A film crew that has spent weeks in the East Valley with the likes of Burt Reynolds, Raquel Welch and Charles Durning was set up in the parking lot of Mesa Centennial Center on Tuesday with yet another big-name star.
Phyllis Diller had flown in from California for the day to film a small role as a carjacking victim with a much younger boyfriend in "Forget About It," which has been filmed at numerous local spots.
Everyone on the set — from the movie’s director on down — jockeyed to pose for a snapshot with the star. "I always wanted a picture with her, ever since we knew she would be on board," said Manny Flores, an associate producer on the film and director B.J. Davis’ assistant. Diller, 86, said between takes that she had never shot a movie in the Valley, but "worked in this city for 40 years" performing countless stand-up comedy shows through her career.
Diller displayed a spry personality to go with her relatively youthful face, the result of the plastic surgeries she often incorporated into her act before she retired from live performances less than two years ago. She noted the difference between stage comedy and movie making.
"When I was live, everything was working very hard, and you had to work very hard and fast," she said. "This is just the opposite, just the opposite. It's the slowest."
A semi-regular on the TV soap opera "The Bold and the Beautiful," Diller said she's been in 25 to 30 movies, "but a lot of them weren't really anything you'd want to see."
She said she is looking forward to seeing "Forget About It" when it reaches theaters sometime around Thanksgiving. Much of the East Valley will be watching for it along with her. The movie is a comedy about a mobster (Mesa resident Michael Paloma) sent to a mobile-home retirement community by the witness protection program.

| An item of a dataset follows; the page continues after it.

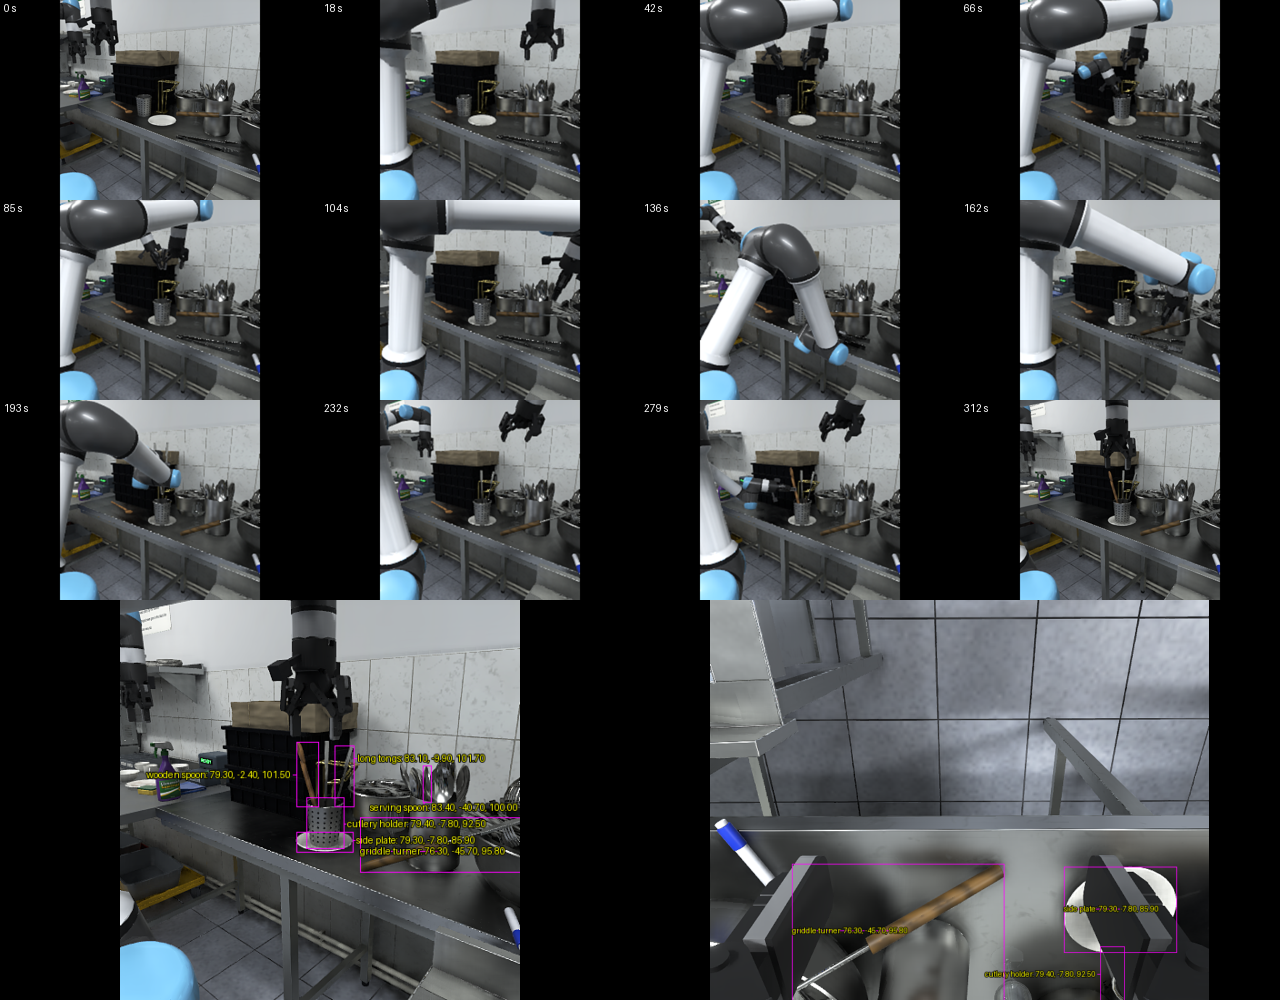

Mesa's Sunrise Village Mobile Home Park provided the setting for most of the filming. Reynolds, Welch, Durning and Robert Loggia, who wrapped up their work a week ago, all play neighbors of Paloma's.
Park manager Mary Smith said residents never lost the thrill of seeing the stars, who began to blend in after a while. "If you saw them walking down the street and didn't know they were movie stars you'd think they were just residents of the park — except Raquel," she said. Mesa’s Falcon Field and Phoenix Sky Harbor International Airport have been used for location shooting, along with Usery Mountain Recreational Area northeast of Mesa, Casino Arizona and a downtown Phoenix building that was the scene of a bank robbery over the weekend. Controlled mayhem has been breaking out all over the Valley.
Diller's "carjacking" was the second filmed for the movie. Monday night, Alice Sliger turned on the lights for the other one at the Buckhorn Baths motel, which she built at Main Street and Recker Road in Mesa with her husband in 1936.
"Oh, I don’t know if it’ll do a lot for the motel business, but it’s giving us some action and activity, making it interesting," said Sliger, 97.
About 70 percent of the film crew is from Arizona, and a couple hundred more Arizonans have performed as extras.
Sunrise Village resident Chuck Albin said he spent a total of about 15 minutes walking up and down one of the park’s streets, whipping his head around to watch a "speeding" 30 mph car. "Forget About It" has a bit more than a week left of shooting, and the crew will be returning to Sunrise Village. Albin, 76, said it's been fun to watch the movie being made, "but I think we’re going to be happy to see them go. A lot of our activities have been disrupted," he said.
"We got to play our bingo on Friday night, but we missed our Saturday morning coffee."